Part 1 of the story of the 3-time world champion
Germany’s most successful racing driver for almost two decades
It was to take almost two decades until Toni Mang, a Bavarian, replaced the Prussian Hans Georg Anscheidt as three-time world champion and most successful German Grand Prix driver. Anscheidt was an idol of his time. He was so famous as a racing driver in the 1960s that he was not only acclaimed in the media. He even adorned a postage stamp in Equatorial Guinea and one of the Panini trading cards in 1968, which was so coveted at the time. With his column “Boys, your fifties” in the German youth magazine “Bravo”, which still exists today, he became the German hero of countless teenagers.
The first beginnings
The German motorcycle racer began his career on a Kreidler. The then very successful company from Kornwestheim near Stuttgart concentrated on the construction of mopeds, small and light motorcycles from 50 to 80 cm³ displacement. Until well into the 1970s, models like the “Kreidler Florett” graced the streets of Europe. Hans Georg, born in Königsberg (today Kaliningrad) on December 23, 1935, has been interested in technology and engines since he was a child. That’s why he decided to do an apprenticeship as a motor vehicle locksmith (today mechanic).
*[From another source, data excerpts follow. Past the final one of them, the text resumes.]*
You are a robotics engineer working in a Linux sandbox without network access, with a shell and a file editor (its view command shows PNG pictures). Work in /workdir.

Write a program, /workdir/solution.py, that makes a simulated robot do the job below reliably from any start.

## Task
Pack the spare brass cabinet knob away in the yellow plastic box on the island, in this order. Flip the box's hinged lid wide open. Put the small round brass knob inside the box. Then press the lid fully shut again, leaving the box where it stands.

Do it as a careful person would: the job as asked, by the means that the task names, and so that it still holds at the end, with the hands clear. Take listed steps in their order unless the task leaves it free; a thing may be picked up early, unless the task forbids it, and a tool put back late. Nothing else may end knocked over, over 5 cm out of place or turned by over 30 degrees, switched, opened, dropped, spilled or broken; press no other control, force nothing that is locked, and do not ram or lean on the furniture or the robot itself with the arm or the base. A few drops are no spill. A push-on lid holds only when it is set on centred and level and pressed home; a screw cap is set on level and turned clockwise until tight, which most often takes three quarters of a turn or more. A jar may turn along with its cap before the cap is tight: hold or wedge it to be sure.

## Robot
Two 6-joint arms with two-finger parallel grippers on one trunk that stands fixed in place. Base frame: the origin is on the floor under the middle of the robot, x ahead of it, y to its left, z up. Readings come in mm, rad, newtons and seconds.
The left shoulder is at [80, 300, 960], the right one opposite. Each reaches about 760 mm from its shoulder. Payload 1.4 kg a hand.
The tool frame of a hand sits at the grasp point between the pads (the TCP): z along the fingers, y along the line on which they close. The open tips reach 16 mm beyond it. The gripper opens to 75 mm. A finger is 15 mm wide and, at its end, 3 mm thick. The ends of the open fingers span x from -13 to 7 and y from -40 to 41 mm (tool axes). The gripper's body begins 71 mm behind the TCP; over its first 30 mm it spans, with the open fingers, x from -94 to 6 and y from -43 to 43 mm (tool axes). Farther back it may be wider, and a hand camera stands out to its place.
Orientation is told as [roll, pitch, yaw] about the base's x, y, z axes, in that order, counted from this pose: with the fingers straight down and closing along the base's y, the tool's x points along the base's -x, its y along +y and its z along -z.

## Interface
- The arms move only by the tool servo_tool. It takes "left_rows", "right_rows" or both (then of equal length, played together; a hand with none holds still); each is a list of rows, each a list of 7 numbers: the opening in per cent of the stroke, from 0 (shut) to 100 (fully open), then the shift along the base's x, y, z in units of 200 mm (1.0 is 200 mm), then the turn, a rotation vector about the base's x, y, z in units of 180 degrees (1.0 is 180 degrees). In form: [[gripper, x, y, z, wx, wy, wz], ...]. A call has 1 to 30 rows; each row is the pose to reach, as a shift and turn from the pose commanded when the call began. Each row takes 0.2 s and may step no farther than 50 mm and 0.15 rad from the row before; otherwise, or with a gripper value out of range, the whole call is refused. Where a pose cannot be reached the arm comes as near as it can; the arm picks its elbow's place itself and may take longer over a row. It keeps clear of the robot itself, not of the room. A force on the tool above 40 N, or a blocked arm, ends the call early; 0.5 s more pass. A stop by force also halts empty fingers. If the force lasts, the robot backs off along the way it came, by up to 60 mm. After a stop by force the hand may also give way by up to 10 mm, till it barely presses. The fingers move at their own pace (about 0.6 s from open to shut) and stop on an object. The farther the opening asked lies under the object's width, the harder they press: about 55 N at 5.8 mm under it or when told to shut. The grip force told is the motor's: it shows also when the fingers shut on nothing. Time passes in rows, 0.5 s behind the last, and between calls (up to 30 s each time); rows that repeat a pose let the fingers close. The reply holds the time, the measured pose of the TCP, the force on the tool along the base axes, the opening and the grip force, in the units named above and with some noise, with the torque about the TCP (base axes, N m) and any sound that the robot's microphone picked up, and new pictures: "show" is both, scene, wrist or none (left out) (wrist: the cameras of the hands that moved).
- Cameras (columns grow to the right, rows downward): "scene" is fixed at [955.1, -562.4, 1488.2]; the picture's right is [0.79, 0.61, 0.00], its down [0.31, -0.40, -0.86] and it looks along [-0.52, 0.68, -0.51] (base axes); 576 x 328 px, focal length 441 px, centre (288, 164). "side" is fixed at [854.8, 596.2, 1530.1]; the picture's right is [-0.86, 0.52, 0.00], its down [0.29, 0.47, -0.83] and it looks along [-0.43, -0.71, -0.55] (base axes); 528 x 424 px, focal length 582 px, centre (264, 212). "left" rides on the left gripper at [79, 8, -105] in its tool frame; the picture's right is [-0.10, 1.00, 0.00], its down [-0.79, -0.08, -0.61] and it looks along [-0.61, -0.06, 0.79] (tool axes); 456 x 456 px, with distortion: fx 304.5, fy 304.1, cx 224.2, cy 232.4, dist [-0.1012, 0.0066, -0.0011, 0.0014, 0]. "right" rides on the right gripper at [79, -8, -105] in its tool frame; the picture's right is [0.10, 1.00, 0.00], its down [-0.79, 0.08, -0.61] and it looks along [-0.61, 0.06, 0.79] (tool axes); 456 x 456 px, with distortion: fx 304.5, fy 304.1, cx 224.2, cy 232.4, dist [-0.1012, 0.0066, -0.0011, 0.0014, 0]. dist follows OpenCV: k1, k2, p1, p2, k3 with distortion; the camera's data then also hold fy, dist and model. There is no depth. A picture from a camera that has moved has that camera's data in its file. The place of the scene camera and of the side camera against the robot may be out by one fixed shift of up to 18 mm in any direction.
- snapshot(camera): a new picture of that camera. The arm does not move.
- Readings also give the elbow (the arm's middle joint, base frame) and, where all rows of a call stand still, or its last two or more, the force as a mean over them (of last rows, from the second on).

Young Hans Georg’s passion
His favorite and passionately pursued hobby was to drive track races. In the pre-war years and also after World War II, motorcycle track races were quite popular, and back then they were often simply held on trotting tracks.
The Kreidler ad as the initial spark for a unique career
In a trade magazine, the Kreidler was looking for a driver for the works team with whom the two-wheeler manufacturer wanted to start in the newly established racing class of the fifties. The trained car mechanic Anscheidt was the right man for it and got the job. Hans Georg moved from northern Germany to the southwest. He was only 25 at the time, he later said in an interview. An age at which today’s drivers are often already in the middle of a MotoGP career.
Just a short time after joining Kreidler, Hans Georg had his first successes. In 1961, he won the European title up to 50 cm³. From 1962 to 1965 the German champion up to 50 cm³ was called H. G. Anscheidt on Kreidler four times in a row.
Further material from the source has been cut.